CFCs, or chlorofluorocarbons,were once used as refrigerants, but were banned due to their role in the depletion of ozone in our upper atmosphere. The evaporation of CFCs can be used to drive the freezing of liquid water. Given the heat of vaporization for one such CFC is 289 J/g, how many grams of liquid water at 25.0 degrees Celsius (oC) could be frozen at 0.0 oC when 52.0 g of the CFC evaporates at its boiling point?

How much heat can be absorbed by the CFC? That's 289 J/g x 52.0g = ?J.
How much heat must be extracted from water to move from 25 C to 0C. That will be mass H2O x specific heat H2O x (25) = ?
How much to freeze H2O. That's mass H2O x heat fusion = ?

heat to freeze H2O + heat to move H2O from 25 to zero = heat absorbed by CFC. I obtained something close to 34 g b ut that's not an exact answer.
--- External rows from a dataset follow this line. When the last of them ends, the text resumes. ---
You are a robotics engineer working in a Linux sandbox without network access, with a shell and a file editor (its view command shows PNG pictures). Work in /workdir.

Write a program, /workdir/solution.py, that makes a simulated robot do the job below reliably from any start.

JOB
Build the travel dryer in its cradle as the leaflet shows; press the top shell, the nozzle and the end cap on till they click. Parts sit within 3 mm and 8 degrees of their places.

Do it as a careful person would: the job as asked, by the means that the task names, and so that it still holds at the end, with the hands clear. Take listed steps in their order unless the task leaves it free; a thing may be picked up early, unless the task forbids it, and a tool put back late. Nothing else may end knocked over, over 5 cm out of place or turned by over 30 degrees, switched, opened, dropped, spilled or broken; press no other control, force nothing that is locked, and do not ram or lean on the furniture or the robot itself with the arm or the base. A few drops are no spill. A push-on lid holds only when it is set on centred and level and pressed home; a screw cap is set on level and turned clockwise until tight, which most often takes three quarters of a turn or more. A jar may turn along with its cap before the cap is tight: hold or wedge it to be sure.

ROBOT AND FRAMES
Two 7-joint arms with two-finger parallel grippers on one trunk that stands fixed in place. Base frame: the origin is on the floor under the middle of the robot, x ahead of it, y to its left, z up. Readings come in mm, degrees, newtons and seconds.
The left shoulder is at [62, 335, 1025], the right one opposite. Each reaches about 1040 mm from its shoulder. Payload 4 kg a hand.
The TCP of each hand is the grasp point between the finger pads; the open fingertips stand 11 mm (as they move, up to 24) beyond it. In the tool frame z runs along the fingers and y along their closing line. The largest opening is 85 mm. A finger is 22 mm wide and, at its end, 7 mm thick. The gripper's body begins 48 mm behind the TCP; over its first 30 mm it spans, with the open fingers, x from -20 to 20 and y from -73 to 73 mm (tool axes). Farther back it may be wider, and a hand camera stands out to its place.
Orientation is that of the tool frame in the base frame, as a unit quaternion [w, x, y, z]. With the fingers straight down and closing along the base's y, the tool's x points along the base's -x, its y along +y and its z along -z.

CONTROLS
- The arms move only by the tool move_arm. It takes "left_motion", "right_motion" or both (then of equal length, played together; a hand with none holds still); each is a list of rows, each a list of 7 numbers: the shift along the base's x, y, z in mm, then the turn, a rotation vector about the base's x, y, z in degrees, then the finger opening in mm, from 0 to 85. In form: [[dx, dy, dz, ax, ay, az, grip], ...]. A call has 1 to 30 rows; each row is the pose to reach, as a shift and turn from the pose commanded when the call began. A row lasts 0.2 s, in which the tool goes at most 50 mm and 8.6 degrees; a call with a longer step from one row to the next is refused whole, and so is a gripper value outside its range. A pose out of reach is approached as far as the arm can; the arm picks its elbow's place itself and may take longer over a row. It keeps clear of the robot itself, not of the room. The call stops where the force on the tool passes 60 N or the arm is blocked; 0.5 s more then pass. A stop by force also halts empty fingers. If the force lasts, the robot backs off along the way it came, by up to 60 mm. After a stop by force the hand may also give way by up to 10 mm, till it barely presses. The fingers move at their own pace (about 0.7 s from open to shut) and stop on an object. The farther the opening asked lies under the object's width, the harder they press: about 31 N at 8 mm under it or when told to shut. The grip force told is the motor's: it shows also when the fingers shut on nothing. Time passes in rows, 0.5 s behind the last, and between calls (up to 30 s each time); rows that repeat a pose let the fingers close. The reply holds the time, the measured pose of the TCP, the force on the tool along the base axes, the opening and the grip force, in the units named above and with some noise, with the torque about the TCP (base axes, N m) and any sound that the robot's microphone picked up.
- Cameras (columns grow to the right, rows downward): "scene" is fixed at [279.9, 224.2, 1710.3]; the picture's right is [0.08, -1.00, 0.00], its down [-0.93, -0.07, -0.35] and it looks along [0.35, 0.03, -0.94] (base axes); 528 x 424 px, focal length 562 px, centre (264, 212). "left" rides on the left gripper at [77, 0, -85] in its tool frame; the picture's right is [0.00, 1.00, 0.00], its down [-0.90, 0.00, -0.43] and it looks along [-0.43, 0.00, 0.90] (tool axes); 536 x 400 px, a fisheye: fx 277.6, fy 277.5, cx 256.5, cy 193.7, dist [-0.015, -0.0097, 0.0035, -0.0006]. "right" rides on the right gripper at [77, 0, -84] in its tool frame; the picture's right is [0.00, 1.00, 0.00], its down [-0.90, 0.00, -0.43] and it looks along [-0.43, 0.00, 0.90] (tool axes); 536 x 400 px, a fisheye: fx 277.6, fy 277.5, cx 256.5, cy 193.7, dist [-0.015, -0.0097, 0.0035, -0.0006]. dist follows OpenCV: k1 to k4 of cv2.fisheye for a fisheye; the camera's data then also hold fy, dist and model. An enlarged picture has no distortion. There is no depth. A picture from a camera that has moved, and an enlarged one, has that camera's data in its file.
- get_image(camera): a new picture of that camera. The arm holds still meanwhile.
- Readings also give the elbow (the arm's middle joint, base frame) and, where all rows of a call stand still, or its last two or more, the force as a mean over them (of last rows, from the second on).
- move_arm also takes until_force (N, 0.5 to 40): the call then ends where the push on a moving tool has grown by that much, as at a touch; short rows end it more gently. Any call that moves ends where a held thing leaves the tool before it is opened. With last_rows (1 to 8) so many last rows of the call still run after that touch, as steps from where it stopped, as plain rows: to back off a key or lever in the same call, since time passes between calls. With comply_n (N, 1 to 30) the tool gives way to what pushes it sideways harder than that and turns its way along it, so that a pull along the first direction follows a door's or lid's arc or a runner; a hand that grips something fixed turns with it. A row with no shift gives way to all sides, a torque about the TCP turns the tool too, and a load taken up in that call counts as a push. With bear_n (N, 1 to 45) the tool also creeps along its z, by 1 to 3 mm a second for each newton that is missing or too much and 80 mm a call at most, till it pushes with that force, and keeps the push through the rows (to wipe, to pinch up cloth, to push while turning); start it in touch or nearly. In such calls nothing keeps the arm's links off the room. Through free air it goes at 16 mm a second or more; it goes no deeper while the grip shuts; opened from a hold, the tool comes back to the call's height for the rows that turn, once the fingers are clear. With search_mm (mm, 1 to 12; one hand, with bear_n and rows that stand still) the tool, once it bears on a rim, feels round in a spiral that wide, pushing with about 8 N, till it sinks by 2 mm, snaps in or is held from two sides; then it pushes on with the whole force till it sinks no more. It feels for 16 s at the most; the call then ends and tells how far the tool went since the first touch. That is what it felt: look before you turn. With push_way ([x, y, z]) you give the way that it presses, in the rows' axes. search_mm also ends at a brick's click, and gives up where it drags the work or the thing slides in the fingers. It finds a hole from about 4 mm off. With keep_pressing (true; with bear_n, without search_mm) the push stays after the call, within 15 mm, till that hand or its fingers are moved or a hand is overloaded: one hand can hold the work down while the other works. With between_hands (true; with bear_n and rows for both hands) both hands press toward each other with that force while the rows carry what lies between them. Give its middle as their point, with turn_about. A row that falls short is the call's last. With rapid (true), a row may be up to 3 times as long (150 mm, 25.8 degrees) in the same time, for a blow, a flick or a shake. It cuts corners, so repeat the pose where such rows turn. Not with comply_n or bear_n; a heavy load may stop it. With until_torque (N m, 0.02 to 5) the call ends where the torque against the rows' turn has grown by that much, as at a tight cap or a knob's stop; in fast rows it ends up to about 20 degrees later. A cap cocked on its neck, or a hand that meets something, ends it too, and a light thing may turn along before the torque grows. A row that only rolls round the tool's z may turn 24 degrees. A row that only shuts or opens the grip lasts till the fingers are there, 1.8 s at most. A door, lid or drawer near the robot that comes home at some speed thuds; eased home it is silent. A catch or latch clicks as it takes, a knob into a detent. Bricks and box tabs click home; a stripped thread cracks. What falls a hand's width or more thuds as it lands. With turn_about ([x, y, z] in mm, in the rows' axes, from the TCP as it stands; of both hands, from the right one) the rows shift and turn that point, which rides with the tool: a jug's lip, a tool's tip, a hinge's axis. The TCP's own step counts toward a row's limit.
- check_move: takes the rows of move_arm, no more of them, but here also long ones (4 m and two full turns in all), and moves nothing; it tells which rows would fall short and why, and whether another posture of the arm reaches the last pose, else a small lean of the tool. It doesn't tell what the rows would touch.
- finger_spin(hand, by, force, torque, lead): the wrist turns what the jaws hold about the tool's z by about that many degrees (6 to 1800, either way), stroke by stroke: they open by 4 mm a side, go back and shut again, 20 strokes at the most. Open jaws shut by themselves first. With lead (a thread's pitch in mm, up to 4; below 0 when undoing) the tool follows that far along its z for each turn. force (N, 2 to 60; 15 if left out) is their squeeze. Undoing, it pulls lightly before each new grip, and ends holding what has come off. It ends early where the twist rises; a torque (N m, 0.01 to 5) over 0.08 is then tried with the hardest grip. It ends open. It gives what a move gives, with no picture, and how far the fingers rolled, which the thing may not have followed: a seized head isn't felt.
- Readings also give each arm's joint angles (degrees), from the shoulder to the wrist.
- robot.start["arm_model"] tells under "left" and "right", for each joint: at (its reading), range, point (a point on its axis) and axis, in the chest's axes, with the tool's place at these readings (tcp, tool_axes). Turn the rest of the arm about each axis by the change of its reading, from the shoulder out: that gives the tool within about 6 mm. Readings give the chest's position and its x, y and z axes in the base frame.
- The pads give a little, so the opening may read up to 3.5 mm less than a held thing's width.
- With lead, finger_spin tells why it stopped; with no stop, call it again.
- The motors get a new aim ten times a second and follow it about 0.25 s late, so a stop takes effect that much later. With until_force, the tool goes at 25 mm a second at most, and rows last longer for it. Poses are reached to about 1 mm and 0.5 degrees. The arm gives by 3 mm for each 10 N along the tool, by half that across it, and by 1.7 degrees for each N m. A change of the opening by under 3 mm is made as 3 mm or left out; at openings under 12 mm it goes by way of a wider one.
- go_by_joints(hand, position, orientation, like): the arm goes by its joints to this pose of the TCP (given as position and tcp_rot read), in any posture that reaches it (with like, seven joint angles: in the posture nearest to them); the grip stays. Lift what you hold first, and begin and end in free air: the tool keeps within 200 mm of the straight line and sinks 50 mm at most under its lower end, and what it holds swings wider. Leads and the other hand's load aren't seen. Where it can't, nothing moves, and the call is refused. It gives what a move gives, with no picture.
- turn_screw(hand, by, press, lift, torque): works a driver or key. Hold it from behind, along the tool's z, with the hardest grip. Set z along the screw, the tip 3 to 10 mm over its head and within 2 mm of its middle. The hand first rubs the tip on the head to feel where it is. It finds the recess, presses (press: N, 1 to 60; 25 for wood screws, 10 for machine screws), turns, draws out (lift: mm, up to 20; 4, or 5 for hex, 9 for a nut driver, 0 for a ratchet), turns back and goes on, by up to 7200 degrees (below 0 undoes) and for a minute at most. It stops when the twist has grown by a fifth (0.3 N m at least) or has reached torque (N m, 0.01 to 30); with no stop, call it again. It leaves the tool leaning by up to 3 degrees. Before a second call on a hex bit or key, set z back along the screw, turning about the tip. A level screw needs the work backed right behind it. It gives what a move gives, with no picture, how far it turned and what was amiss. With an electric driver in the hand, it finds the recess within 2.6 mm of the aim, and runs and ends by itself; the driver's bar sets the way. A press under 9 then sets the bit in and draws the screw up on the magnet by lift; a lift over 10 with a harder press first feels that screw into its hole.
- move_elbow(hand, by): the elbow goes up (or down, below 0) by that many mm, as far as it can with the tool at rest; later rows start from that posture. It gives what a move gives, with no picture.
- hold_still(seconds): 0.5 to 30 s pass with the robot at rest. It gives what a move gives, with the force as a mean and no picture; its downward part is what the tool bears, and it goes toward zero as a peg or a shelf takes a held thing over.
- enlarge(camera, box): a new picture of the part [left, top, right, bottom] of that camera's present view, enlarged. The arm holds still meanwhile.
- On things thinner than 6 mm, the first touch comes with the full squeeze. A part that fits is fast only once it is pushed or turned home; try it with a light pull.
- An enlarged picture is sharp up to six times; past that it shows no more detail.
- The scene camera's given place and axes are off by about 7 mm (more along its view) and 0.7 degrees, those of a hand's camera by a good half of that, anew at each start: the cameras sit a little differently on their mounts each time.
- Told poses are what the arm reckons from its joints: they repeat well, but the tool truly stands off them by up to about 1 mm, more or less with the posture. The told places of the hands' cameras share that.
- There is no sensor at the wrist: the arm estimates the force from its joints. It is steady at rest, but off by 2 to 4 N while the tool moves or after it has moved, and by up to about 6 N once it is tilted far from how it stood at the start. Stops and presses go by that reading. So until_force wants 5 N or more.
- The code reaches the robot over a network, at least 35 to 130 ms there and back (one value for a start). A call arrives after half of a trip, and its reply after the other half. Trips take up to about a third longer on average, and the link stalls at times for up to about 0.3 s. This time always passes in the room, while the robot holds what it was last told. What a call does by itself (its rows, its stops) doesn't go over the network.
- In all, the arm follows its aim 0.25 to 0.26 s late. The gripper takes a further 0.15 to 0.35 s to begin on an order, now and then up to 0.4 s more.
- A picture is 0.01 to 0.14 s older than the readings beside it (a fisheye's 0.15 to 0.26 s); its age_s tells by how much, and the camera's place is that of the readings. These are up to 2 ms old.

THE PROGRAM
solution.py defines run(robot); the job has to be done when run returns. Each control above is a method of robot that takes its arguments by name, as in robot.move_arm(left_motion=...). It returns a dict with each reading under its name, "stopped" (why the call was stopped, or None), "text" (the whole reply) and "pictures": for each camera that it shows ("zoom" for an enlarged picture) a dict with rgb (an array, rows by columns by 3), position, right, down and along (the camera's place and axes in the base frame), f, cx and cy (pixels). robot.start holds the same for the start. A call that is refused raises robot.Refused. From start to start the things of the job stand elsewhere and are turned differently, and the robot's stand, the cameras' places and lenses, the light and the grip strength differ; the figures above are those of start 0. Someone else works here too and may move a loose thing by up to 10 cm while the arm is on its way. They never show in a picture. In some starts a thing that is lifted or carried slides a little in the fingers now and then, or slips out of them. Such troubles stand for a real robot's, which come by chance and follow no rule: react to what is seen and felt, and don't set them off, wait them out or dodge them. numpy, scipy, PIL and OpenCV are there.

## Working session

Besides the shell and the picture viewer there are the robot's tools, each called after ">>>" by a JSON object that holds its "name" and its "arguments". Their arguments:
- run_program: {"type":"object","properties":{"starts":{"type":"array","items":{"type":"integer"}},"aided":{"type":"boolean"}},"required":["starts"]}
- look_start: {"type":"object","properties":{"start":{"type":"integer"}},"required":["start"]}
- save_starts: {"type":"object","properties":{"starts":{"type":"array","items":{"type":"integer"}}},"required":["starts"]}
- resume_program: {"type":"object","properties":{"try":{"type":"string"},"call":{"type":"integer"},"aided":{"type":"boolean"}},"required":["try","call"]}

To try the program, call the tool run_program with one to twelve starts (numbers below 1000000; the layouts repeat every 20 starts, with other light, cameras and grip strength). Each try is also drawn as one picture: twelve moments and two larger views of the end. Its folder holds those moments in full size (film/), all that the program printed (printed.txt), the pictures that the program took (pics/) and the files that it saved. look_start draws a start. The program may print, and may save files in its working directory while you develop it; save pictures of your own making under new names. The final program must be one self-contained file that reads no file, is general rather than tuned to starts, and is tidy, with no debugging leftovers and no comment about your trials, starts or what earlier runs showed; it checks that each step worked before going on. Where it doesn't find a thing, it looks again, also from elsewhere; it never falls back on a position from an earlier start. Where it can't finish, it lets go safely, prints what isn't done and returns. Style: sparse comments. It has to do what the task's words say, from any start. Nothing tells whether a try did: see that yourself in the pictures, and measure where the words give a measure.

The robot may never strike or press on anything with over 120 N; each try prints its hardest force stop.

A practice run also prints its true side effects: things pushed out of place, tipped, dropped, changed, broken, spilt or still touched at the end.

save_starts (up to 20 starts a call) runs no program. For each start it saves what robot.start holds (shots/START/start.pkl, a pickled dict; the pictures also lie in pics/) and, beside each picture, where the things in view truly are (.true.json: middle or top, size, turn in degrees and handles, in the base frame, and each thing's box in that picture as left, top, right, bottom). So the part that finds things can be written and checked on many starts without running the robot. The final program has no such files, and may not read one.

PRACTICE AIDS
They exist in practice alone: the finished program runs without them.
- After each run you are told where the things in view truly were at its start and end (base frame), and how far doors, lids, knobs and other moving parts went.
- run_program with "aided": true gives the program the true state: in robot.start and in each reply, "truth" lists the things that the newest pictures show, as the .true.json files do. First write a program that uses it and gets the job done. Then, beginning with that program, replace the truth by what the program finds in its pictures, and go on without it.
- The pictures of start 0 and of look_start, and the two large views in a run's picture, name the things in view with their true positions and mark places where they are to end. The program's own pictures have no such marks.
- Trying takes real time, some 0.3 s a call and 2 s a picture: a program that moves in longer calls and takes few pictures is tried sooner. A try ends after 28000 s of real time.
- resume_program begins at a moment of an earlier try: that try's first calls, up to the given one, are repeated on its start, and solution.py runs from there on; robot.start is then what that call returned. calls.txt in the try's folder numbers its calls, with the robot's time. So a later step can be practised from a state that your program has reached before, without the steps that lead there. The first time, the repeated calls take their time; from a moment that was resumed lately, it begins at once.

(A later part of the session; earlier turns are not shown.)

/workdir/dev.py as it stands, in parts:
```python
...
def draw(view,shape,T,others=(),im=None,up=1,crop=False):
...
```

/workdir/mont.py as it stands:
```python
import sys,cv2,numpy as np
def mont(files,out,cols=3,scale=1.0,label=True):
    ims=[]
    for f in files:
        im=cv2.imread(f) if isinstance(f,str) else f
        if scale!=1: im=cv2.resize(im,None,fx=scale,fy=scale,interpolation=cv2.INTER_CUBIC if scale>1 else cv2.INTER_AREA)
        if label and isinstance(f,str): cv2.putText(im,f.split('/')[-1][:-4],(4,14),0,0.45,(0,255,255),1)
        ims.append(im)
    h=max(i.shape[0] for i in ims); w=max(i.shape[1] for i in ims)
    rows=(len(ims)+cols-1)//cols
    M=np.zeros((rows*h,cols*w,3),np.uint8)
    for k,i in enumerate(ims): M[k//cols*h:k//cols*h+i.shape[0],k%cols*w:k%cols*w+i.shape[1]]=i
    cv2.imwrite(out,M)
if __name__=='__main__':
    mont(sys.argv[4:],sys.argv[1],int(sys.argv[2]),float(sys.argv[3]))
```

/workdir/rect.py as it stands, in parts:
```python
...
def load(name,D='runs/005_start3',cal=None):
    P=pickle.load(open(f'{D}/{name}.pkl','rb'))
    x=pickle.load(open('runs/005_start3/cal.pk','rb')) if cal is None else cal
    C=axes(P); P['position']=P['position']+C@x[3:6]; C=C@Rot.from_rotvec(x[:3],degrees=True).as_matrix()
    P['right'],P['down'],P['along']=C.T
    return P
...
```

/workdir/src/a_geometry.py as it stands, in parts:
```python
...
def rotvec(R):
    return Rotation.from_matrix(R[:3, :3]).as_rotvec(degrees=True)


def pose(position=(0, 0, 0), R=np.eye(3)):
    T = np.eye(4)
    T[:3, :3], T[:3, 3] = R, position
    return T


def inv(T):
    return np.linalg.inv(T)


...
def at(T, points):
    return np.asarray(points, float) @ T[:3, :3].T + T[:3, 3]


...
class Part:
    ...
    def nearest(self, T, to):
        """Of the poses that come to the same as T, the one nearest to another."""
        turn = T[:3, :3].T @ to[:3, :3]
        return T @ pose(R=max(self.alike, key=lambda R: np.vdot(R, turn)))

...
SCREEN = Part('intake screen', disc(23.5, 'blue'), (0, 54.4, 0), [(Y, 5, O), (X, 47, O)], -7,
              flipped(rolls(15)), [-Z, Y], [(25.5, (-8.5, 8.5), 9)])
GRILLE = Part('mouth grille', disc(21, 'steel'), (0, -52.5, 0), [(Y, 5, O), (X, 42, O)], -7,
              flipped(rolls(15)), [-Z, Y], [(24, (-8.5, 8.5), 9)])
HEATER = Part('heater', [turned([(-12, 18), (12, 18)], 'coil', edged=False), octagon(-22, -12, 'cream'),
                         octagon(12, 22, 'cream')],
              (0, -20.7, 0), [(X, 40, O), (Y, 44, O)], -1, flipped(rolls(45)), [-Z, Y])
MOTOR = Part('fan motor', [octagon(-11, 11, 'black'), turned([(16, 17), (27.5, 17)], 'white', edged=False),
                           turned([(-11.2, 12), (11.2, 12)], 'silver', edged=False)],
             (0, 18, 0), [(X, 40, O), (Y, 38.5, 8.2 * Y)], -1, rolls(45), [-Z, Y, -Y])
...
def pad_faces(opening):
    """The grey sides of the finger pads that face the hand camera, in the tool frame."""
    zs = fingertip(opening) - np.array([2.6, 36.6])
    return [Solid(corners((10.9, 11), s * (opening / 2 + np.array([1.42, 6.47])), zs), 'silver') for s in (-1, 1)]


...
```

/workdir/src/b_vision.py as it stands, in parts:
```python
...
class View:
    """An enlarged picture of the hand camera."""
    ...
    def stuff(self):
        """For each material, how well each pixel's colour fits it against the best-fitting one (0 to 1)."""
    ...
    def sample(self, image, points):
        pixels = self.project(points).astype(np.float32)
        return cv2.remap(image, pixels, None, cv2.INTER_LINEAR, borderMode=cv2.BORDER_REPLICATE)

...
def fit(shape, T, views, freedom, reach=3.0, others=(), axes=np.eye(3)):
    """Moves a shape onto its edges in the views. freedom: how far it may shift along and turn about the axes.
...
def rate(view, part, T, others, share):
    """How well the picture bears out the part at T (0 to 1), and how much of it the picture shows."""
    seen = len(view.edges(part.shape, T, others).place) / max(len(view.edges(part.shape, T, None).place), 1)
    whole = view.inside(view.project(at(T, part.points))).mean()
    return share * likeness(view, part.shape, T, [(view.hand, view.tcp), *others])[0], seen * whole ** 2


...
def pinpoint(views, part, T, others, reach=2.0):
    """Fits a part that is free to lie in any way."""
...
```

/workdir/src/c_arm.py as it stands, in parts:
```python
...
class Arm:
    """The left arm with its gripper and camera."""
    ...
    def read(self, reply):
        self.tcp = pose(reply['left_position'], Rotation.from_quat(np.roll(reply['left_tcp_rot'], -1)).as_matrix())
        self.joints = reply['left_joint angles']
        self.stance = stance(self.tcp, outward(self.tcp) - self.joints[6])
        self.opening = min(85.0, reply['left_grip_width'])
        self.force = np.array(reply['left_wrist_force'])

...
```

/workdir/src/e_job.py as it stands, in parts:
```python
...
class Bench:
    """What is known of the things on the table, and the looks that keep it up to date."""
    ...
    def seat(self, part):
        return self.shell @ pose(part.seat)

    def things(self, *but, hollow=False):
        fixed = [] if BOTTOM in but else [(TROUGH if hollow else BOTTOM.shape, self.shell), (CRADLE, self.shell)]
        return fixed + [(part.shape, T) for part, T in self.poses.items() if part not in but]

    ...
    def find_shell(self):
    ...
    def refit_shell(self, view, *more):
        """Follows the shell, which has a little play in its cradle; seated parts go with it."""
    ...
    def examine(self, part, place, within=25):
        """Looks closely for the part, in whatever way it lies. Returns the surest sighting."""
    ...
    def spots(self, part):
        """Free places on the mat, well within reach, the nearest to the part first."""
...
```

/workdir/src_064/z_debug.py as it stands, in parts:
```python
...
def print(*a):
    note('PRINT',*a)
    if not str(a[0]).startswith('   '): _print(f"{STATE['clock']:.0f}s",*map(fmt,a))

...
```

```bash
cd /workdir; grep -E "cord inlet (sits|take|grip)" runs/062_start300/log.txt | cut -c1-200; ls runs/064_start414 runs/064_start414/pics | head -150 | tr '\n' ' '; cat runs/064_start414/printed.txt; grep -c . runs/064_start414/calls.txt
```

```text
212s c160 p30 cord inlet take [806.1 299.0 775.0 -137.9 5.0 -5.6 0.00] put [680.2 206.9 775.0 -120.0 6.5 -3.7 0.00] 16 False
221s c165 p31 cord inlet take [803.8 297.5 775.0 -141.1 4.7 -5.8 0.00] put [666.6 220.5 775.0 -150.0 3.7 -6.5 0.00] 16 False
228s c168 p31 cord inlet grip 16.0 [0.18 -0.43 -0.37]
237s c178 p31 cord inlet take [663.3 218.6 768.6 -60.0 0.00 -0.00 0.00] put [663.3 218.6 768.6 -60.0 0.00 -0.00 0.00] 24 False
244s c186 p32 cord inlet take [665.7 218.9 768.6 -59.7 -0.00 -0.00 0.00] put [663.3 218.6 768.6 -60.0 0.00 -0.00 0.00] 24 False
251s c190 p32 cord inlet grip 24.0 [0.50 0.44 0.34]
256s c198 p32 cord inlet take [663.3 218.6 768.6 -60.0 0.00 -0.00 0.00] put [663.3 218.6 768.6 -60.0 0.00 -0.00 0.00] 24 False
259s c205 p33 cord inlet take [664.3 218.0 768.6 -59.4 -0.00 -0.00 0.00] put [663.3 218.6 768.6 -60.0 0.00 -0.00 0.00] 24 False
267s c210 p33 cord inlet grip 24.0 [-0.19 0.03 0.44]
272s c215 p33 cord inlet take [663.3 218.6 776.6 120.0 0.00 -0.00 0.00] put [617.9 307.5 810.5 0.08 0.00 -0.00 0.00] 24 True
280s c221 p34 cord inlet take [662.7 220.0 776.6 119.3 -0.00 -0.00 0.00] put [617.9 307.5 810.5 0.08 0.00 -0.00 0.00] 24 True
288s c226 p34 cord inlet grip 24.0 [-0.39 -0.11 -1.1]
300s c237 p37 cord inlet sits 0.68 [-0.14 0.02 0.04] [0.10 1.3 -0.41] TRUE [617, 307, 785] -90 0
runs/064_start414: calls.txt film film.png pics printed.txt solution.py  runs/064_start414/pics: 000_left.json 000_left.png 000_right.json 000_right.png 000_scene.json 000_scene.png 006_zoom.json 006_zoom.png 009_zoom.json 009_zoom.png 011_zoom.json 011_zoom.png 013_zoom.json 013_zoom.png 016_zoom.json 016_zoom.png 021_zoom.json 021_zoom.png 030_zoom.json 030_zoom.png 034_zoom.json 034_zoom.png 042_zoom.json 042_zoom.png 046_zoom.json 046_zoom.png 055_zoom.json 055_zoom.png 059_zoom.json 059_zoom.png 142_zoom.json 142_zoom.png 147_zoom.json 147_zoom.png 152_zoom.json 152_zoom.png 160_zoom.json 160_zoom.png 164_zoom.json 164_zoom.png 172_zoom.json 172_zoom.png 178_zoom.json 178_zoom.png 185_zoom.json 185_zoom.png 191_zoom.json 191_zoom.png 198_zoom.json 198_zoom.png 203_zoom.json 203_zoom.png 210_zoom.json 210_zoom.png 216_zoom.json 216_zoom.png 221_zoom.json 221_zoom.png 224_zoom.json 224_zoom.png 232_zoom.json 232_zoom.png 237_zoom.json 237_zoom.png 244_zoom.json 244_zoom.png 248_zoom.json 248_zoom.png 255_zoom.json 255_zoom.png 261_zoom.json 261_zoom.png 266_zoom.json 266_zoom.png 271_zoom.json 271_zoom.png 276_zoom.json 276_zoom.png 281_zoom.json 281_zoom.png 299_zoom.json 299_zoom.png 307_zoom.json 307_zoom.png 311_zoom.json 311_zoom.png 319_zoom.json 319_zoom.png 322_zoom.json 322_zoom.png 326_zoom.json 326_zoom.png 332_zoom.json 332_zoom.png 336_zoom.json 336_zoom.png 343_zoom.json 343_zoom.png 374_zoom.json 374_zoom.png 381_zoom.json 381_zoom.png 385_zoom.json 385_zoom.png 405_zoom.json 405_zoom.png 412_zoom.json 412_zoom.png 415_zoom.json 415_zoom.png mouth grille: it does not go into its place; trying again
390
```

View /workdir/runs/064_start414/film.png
For the heat absorbed by the CFC, I got 15028 J. Then for heat extracted from H2O to move from 25 C to 0 C i got 1883.09 J. And for the heat to freeze H2O, 6018.68 J was what I got. When I added the two energy values of H2O, it did not amount to the heat absorbed by CFC. And how did you go from the heat to freeze H2O + heat to move H2O from 25 to 0 = heat absorbed CFC to 34 g of liquid water?

How in the world did you come up with 1883.09J for moving water from 25 to zero? You don't have a mass of water.
mass H2O x specific heat H2O x (Tf-Ti) = mass H2O x 4.184 x (25) = 104.6*mass H2O

How much to freeze H2O. That's mass H2O x 334 = 334*mass H2O
Let x = mass H2O and substitute into
heat to freeze H2O + heat to move H2O from 25 to zero = heat absorbed by CFC.
334x + 104.6x = 15028
Solve for x = mass H2O. I obtained about 34.3 g H2O. We can check the number.
34.3 x 4.184 x 25 = 3587.8 J
34.3 x 334 = 11,456
11,456 + 3587 = 15,043 which doesn't quite add up to the 15028 BECAUSE the 34.3 is rounded from 34.26357.